13 / 58
④再会と告白-4-
しおりを挟む「和寿さん、聞きたい事があるのだけど」
「何だ?」
「和寿さんがここにいるという事は、俺と同じように前世の記憶を持ってこの世界・・・リーベンデールに転生したという認識でいいのか?」
もし、自分と同じ時期に死んでいたのであれば、現在の和寿は十六~七歳の少年であるはず。
それなのに、二十代半ばから後半の青年にしか見えないものだから、ミストレインは和寿に対して抱いている疑問について問い質す。
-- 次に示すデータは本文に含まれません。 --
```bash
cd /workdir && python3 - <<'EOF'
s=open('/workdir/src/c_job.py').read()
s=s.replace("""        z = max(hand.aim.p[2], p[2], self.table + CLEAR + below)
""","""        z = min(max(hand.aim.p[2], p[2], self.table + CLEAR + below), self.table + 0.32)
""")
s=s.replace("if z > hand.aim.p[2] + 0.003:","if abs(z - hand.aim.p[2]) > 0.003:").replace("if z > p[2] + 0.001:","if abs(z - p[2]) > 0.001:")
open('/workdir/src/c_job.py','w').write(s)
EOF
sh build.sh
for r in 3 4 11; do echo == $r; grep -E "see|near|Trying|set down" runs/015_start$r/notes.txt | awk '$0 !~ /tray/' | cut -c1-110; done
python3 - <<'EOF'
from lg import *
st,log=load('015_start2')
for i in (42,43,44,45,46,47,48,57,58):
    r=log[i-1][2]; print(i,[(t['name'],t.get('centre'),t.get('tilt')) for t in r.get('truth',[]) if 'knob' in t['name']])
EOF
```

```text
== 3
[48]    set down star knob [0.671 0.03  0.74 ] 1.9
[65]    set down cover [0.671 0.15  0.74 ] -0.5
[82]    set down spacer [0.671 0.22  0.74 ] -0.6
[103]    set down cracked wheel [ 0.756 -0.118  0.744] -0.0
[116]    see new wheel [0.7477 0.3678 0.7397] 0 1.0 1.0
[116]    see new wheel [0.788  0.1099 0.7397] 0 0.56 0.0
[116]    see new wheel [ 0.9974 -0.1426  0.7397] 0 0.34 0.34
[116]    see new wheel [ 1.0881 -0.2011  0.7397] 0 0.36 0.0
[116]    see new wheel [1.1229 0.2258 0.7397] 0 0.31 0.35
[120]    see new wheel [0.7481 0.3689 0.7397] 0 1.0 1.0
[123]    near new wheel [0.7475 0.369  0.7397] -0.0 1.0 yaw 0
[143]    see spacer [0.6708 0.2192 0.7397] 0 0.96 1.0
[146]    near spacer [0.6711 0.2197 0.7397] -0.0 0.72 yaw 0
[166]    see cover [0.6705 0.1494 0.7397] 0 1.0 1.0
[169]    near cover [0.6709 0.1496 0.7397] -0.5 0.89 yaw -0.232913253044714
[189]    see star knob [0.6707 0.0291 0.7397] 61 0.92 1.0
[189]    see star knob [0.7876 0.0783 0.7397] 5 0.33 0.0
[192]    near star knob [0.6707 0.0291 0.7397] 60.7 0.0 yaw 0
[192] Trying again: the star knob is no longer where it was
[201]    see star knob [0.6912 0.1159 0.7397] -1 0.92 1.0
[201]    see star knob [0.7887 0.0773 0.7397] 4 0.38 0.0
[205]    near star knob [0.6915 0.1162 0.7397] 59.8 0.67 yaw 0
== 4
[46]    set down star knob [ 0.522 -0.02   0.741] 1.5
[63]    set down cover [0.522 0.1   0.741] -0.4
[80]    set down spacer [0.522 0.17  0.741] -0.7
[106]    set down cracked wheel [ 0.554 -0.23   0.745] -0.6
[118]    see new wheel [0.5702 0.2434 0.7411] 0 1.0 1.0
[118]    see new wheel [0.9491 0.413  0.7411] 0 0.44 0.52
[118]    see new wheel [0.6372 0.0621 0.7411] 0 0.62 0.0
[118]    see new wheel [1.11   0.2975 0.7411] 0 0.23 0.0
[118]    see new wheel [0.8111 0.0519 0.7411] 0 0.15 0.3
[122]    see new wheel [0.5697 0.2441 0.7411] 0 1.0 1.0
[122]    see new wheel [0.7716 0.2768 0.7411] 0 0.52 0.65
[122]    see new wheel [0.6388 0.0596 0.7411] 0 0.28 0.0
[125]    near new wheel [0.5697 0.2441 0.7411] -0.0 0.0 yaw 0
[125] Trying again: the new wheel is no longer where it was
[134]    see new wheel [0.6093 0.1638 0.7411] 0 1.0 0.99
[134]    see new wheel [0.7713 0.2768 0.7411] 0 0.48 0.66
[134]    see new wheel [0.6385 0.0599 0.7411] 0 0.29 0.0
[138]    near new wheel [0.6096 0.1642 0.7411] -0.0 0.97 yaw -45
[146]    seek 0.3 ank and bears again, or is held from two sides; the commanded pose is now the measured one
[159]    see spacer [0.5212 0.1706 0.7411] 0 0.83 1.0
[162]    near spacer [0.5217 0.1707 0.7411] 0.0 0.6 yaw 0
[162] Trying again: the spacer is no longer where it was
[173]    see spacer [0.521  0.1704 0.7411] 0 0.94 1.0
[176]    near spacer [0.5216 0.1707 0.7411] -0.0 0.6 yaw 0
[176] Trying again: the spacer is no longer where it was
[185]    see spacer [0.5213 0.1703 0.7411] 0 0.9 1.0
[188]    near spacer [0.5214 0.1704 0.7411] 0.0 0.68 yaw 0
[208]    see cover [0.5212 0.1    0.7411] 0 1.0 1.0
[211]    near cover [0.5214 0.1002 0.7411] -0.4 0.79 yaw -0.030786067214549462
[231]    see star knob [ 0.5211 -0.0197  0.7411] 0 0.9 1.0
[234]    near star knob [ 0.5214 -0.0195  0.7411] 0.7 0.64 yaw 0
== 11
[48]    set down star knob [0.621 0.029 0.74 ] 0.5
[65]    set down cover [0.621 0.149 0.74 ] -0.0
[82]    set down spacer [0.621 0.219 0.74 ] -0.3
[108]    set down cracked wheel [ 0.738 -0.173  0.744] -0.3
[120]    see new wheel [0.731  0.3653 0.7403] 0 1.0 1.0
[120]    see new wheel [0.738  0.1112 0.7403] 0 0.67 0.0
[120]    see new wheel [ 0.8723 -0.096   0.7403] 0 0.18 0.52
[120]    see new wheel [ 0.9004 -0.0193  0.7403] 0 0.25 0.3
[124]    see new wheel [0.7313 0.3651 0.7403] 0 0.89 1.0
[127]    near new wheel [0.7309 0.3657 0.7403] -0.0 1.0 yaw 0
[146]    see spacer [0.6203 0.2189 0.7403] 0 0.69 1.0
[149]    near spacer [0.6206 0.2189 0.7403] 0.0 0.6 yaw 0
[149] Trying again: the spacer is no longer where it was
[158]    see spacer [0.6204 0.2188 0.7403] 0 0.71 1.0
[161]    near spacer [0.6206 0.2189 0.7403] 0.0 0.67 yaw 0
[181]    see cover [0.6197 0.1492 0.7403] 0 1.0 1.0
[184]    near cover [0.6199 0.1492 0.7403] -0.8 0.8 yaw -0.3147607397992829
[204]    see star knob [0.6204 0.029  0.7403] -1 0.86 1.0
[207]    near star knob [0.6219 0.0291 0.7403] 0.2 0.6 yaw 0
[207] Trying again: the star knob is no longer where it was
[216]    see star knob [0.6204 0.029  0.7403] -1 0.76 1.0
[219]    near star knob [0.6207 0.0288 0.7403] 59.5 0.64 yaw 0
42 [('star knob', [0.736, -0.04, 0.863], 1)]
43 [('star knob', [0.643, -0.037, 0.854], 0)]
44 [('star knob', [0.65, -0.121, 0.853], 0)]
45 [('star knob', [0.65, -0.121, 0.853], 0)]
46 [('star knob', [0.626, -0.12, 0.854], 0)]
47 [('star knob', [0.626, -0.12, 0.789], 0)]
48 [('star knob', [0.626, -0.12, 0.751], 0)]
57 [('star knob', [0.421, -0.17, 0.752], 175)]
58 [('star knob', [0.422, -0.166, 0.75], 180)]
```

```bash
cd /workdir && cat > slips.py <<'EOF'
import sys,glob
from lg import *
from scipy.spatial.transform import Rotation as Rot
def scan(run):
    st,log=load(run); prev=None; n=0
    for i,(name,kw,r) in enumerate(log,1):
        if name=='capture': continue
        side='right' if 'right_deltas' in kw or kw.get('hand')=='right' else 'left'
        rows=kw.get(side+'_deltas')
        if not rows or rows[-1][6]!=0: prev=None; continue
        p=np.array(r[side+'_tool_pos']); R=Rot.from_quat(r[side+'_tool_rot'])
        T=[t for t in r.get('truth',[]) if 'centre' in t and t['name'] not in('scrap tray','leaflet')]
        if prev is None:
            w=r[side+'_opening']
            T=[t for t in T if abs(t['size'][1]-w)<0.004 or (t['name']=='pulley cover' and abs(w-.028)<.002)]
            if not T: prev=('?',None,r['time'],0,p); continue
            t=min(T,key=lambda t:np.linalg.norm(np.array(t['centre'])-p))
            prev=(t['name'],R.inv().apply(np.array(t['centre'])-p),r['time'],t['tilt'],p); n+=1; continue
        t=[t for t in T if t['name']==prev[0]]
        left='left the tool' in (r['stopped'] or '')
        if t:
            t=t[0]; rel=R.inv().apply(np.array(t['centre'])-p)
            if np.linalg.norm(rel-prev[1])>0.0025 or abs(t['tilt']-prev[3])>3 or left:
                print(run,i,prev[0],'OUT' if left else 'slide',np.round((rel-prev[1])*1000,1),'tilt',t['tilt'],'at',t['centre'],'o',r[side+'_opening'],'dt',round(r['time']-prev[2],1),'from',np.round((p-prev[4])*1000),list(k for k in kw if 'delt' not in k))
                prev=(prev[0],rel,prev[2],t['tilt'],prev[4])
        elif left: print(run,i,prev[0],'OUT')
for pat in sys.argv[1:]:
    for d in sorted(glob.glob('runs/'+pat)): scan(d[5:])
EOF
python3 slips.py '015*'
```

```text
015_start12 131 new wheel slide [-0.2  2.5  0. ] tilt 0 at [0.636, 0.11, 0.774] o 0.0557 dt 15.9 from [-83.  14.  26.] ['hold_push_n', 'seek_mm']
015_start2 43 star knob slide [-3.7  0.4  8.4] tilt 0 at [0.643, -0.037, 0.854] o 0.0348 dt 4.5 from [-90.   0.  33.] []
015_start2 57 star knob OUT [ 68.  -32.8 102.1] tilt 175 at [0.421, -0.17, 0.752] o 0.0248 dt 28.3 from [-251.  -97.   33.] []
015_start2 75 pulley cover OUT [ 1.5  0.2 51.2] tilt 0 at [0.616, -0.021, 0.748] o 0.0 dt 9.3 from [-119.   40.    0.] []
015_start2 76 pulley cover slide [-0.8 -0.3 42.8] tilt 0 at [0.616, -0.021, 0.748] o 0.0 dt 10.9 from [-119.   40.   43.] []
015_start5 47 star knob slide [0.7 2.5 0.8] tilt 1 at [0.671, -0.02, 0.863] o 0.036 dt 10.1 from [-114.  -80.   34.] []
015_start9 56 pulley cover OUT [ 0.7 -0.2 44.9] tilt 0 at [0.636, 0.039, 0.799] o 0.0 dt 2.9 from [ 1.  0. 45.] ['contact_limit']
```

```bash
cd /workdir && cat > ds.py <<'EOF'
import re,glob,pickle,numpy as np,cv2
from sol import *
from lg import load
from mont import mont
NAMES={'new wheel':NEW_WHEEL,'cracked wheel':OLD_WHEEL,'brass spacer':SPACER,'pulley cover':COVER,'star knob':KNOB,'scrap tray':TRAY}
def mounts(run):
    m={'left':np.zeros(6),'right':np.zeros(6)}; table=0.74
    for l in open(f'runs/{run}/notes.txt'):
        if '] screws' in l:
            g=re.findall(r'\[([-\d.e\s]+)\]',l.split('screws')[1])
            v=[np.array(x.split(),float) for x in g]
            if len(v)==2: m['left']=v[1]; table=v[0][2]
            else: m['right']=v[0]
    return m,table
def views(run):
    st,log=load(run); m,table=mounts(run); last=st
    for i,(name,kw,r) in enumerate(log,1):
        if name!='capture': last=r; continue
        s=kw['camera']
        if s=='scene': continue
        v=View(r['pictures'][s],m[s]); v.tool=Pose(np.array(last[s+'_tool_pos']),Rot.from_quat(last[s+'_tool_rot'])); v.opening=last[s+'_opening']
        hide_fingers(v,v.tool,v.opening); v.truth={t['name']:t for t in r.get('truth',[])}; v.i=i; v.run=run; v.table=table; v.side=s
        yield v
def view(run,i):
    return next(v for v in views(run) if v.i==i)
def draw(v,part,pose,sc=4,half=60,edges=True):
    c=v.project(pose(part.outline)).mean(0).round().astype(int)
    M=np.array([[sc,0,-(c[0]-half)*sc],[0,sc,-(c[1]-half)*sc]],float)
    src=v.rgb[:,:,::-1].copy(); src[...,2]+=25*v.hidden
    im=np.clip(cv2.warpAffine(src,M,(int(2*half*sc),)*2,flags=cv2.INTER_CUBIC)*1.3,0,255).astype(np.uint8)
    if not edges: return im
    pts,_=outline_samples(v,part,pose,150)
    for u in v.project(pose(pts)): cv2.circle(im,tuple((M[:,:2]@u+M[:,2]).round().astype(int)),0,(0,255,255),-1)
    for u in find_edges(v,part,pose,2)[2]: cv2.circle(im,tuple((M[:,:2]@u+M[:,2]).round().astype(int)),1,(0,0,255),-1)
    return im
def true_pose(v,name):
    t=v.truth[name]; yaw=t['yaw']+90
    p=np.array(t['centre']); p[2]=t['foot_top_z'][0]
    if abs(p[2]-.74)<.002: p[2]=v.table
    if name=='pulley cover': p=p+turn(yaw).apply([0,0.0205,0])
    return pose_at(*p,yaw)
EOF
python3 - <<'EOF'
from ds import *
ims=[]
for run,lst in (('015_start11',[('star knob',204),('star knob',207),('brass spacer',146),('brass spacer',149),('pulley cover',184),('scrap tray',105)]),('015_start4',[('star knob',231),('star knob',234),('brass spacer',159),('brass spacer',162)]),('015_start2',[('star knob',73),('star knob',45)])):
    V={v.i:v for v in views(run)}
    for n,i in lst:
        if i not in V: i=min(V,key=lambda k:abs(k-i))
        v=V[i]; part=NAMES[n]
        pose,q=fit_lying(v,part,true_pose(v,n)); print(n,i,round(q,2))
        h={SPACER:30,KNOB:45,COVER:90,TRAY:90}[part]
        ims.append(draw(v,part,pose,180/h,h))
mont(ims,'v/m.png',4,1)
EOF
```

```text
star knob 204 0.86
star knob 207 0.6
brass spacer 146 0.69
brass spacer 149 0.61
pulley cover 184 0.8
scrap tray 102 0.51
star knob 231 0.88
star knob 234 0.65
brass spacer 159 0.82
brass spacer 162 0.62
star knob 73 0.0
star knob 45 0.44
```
「いや、俺は元々この世界の住人。灯夜のように地球からの転生者ではないんだ」
「転生者ではない?」
和寿の言葉が理解出来ないミストレインが首を傾げる。
そんな彼女に【稲垣 和寿】というのは地球で活動しやすい為に名乗っていた偽名でしかなく、本当の名前はアイドネウスである事を教える。
「アイドネウスって・・・」
天空神と同じ名前を付けるなんて両親は随分と怖いもの知らずというか、畏れ多い行為をしたものだと呟くミストレインに、自分がその神である事を話す。
「和寿さん・・・中二?」
「違うわ!!俺はただ事実を告げただけだ!!!」
「じゃあ、証拠を見せてよ」
「証拠?何をすればいいんだ?」
「そうだな・・・」
ミストレインは考える。
和寿が本当に天空神であれば、自由に天候を操れるだけではなく、大陸の一つや二つくらい簡単に沈められるはず。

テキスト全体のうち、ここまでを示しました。